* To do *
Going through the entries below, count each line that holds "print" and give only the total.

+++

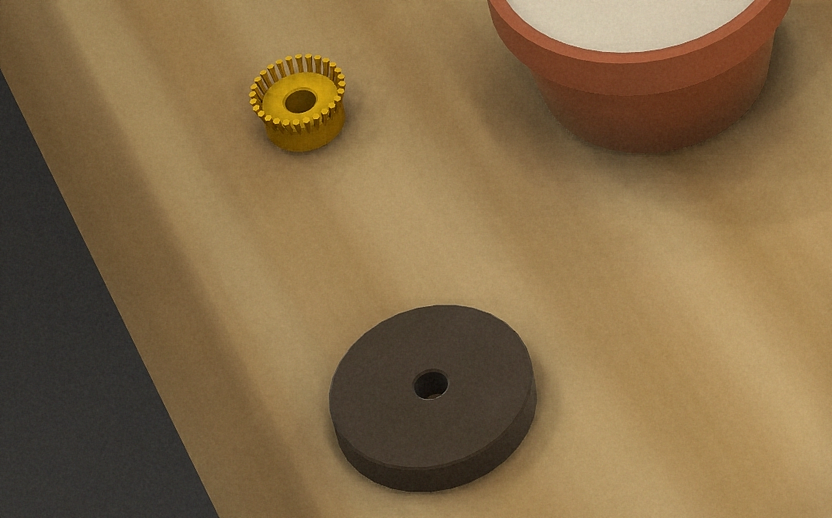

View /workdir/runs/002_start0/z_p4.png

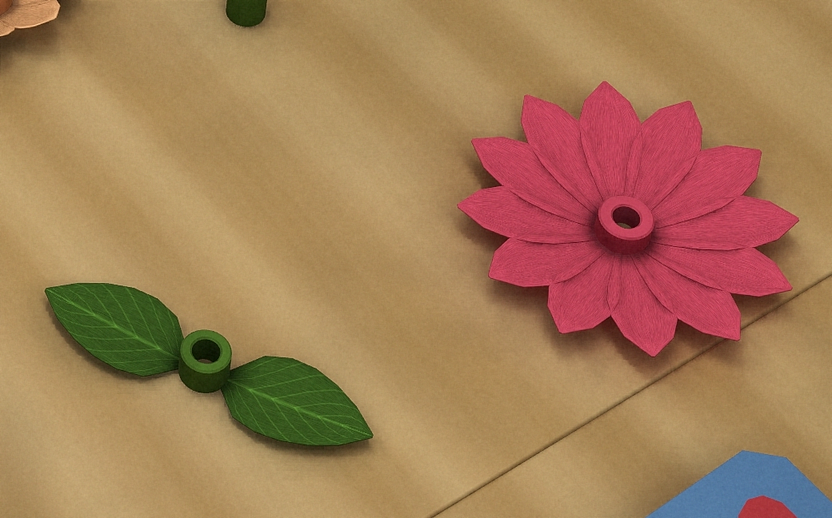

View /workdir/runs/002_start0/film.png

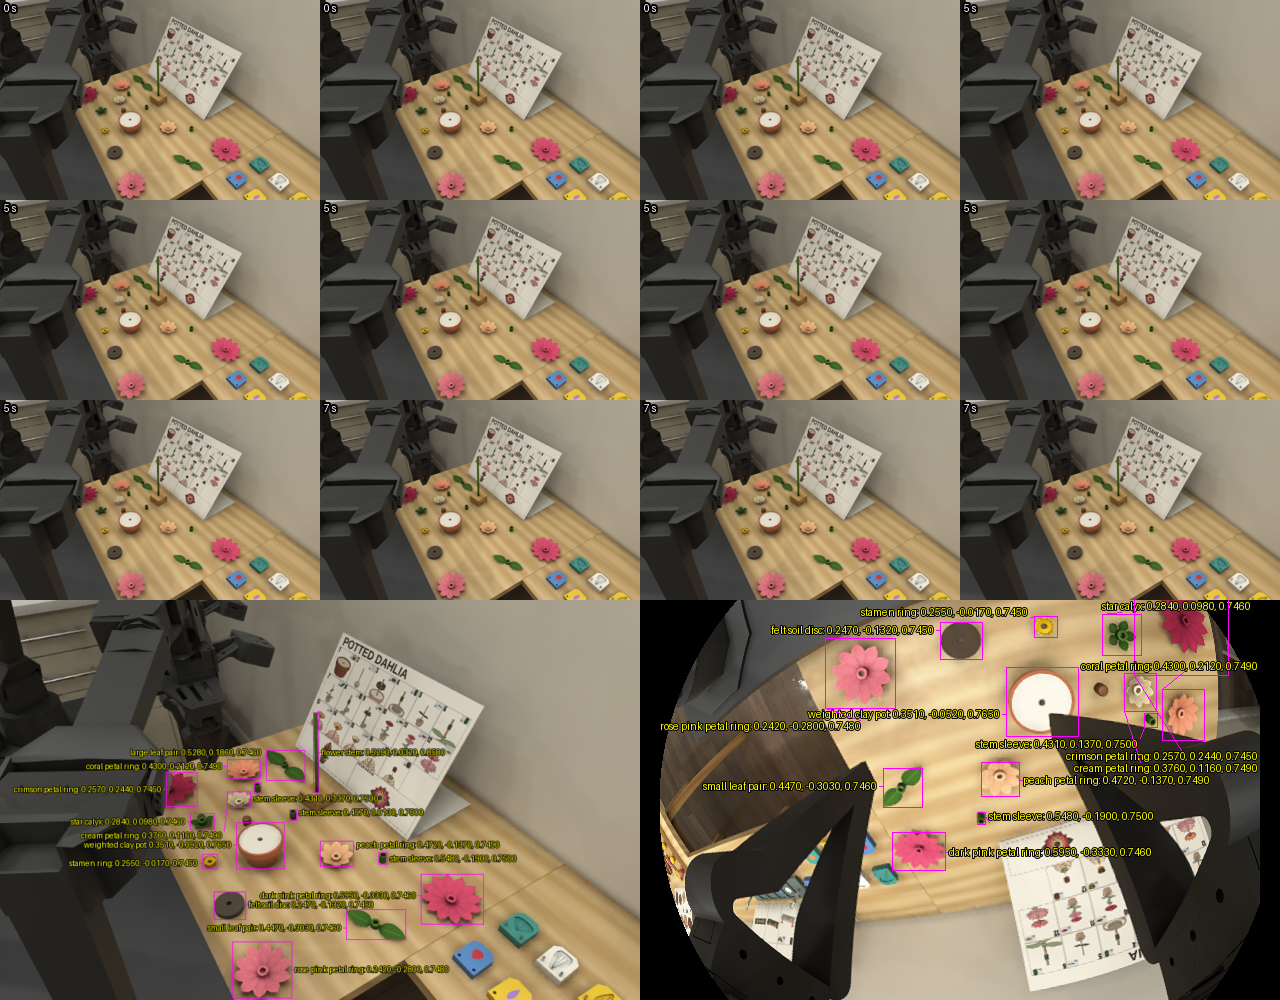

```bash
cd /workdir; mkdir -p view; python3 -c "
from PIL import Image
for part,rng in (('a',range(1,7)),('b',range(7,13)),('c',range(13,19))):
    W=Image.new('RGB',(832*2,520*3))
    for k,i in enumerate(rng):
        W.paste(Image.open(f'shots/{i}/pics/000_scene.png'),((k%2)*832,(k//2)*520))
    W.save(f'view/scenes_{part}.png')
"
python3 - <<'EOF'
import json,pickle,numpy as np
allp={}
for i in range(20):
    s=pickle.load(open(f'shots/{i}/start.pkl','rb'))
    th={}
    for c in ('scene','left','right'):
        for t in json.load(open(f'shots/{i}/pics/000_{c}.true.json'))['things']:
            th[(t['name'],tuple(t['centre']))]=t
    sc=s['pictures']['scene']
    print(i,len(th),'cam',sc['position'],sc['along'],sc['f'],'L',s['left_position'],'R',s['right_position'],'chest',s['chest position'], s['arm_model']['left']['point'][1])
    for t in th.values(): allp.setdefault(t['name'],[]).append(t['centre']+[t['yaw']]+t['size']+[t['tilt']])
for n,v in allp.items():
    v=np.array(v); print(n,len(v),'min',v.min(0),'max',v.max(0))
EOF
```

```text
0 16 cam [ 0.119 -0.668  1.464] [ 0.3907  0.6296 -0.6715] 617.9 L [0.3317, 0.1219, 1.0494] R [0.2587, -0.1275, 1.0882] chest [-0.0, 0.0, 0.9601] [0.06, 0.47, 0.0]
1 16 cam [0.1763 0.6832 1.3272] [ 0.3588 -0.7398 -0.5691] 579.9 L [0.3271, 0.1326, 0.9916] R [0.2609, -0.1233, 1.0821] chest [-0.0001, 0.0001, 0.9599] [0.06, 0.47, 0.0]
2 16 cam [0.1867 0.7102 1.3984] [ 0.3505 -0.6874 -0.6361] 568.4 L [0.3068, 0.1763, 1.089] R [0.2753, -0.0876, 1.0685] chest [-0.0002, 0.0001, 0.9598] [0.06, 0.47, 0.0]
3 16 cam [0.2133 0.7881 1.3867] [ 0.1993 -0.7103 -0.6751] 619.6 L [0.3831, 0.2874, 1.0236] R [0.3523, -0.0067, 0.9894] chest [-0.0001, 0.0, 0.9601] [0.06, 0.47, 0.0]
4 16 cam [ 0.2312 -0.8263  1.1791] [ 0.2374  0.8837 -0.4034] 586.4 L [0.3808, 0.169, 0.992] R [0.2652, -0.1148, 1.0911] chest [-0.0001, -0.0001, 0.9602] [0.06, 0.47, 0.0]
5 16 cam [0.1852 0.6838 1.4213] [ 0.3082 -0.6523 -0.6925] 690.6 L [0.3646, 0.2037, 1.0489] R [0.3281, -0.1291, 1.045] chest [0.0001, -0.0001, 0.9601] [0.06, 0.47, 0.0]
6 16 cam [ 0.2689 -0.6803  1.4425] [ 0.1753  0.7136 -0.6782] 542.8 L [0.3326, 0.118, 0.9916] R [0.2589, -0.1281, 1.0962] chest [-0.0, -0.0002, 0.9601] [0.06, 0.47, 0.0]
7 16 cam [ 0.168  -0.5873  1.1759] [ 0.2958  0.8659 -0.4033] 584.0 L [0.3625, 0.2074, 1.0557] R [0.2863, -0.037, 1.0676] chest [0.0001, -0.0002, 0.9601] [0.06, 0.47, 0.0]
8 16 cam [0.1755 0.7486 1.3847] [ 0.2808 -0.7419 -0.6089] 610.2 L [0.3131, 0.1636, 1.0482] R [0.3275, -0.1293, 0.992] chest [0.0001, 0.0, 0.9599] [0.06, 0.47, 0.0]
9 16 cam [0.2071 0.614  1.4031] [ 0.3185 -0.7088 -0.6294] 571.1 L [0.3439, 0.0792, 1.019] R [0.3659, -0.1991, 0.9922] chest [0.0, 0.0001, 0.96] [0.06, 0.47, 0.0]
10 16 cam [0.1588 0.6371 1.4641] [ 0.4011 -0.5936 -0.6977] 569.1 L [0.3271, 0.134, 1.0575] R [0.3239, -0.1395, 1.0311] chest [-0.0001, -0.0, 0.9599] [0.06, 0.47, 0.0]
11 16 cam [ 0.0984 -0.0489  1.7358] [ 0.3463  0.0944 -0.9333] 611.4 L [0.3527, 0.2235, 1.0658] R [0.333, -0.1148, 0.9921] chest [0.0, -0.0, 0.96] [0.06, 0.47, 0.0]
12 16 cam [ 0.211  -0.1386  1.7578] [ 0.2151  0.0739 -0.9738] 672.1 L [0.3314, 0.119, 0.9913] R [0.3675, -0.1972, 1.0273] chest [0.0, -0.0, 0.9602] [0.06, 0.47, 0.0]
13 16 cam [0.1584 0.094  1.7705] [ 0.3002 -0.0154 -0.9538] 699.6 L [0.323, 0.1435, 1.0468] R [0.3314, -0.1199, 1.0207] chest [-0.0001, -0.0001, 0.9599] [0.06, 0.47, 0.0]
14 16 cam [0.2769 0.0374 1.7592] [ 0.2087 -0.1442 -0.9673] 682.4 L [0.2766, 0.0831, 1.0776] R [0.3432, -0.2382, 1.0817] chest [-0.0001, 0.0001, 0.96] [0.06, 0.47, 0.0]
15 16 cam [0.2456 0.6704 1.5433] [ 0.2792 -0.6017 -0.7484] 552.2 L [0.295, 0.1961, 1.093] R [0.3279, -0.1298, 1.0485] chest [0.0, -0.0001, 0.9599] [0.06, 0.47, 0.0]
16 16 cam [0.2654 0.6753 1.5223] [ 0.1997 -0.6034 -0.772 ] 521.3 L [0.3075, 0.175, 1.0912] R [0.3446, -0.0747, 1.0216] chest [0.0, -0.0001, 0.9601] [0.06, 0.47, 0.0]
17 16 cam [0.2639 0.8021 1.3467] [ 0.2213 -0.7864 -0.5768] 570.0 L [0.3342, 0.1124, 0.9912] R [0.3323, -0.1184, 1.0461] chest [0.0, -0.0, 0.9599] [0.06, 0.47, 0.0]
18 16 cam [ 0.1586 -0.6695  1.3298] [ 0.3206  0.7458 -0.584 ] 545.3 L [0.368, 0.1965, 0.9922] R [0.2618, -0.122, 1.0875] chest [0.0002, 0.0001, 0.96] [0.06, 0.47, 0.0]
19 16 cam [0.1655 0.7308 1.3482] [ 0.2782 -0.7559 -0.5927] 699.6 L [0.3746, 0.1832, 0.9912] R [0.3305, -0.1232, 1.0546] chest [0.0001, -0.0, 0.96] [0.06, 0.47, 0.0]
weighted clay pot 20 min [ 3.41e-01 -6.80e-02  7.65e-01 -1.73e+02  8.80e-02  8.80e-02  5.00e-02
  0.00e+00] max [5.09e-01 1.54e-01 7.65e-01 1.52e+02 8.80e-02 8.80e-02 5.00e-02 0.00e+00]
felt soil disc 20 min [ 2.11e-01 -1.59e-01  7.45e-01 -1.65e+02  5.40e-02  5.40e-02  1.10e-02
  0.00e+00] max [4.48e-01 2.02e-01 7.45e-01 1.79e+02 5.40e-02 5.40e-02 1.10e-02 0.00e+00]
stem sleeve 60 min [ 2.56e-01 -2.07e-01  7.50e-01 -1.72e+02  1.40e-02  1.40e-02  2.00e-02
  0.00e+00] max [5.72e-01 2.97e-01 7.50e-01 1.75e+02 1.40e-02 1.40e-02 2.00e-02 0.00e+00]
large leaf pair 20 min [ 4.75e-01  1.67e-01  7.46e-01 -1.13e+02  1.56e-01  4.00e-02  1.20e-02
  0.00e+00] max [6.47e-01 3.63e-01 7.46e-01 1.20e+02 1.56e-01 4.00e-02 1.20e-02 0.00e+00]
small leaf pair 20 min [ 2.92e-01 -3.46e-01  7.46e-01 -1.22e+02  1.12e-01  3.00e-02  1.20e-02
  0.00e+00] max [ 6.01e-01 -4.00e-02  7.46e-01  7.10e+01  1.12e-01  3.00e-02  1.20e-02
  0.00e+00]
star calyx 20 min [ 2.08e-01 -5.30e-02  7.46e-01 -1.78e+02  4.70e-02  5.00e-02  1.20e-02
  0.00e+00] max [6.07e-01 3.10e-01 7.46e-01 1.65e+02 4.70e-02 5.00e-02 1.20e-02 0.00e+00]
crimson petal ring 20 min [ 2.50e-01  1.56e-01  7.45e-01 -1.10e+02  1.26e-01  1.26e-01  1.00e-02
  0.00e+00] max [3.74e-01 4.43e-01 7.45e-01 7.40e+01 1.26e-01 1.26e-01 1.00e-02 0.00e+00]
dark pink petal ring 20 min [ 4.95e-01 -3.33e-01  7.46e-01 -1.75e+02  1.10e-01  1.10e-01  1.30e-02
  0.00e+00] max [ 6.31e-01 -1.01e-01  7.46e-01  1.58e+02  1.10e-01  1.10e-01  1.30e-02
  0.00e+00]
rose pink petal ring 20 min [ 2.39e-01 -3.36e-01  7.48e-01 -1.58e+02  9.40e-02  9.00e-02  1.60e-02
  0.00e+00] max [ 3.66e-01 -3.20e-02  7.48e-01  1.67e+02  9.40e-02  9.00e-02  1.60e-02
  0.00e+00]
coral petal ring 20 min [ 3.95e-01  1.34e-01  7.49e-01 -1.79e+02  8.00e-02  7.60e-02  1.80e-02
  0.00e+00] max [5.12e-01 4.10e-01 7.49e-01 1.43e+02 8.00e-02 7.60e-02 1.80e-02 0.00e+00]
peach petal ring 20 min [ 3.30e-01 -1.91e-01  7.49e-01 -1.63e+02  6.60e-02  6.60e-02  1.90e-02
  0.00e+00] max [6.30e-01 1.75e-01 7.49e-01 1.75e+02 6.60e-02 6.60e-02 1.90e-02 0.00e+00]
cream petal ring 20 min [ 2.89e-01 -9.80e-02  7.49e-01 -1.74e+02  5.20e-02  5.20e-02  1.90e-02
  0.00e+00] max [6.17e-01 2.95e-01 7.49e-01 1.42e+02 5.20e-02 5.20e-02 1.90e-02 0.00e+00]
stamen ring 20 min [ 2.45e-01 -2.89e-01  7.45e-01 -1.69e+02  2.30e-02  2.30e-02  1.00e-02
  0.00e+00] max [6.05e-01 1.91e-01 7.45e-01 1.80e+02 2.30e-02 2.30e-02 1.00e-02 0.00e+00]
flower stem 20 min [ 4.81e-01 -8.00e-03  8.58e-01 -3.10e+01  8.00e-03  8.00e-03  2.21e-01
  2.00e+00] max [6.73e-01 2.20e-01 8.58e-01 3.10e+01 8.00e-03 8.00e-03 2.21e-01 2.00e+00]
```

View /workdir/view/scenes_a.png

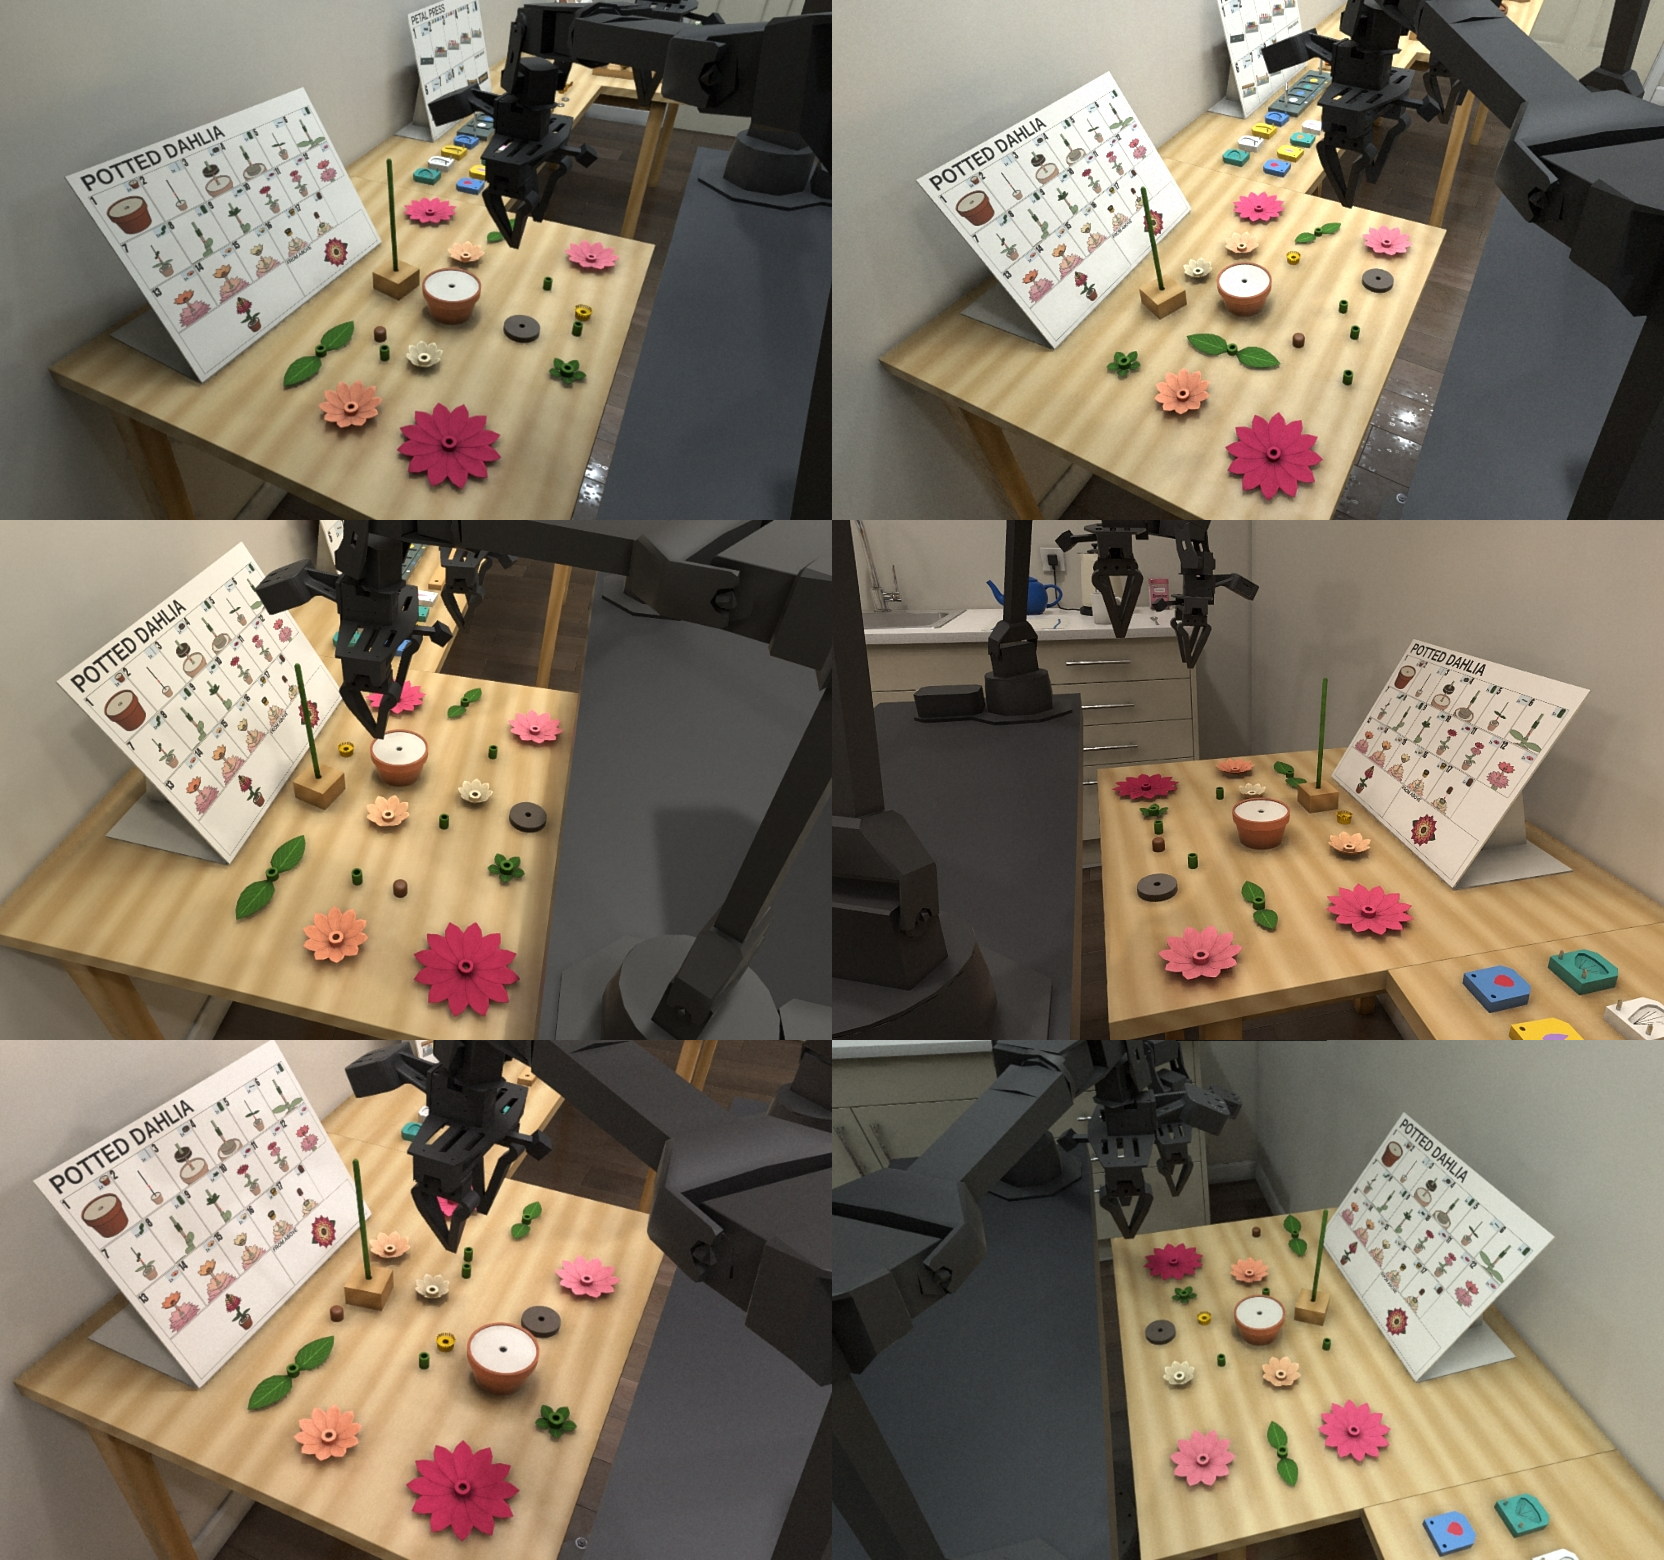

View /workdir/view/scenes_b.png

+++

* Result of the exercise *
2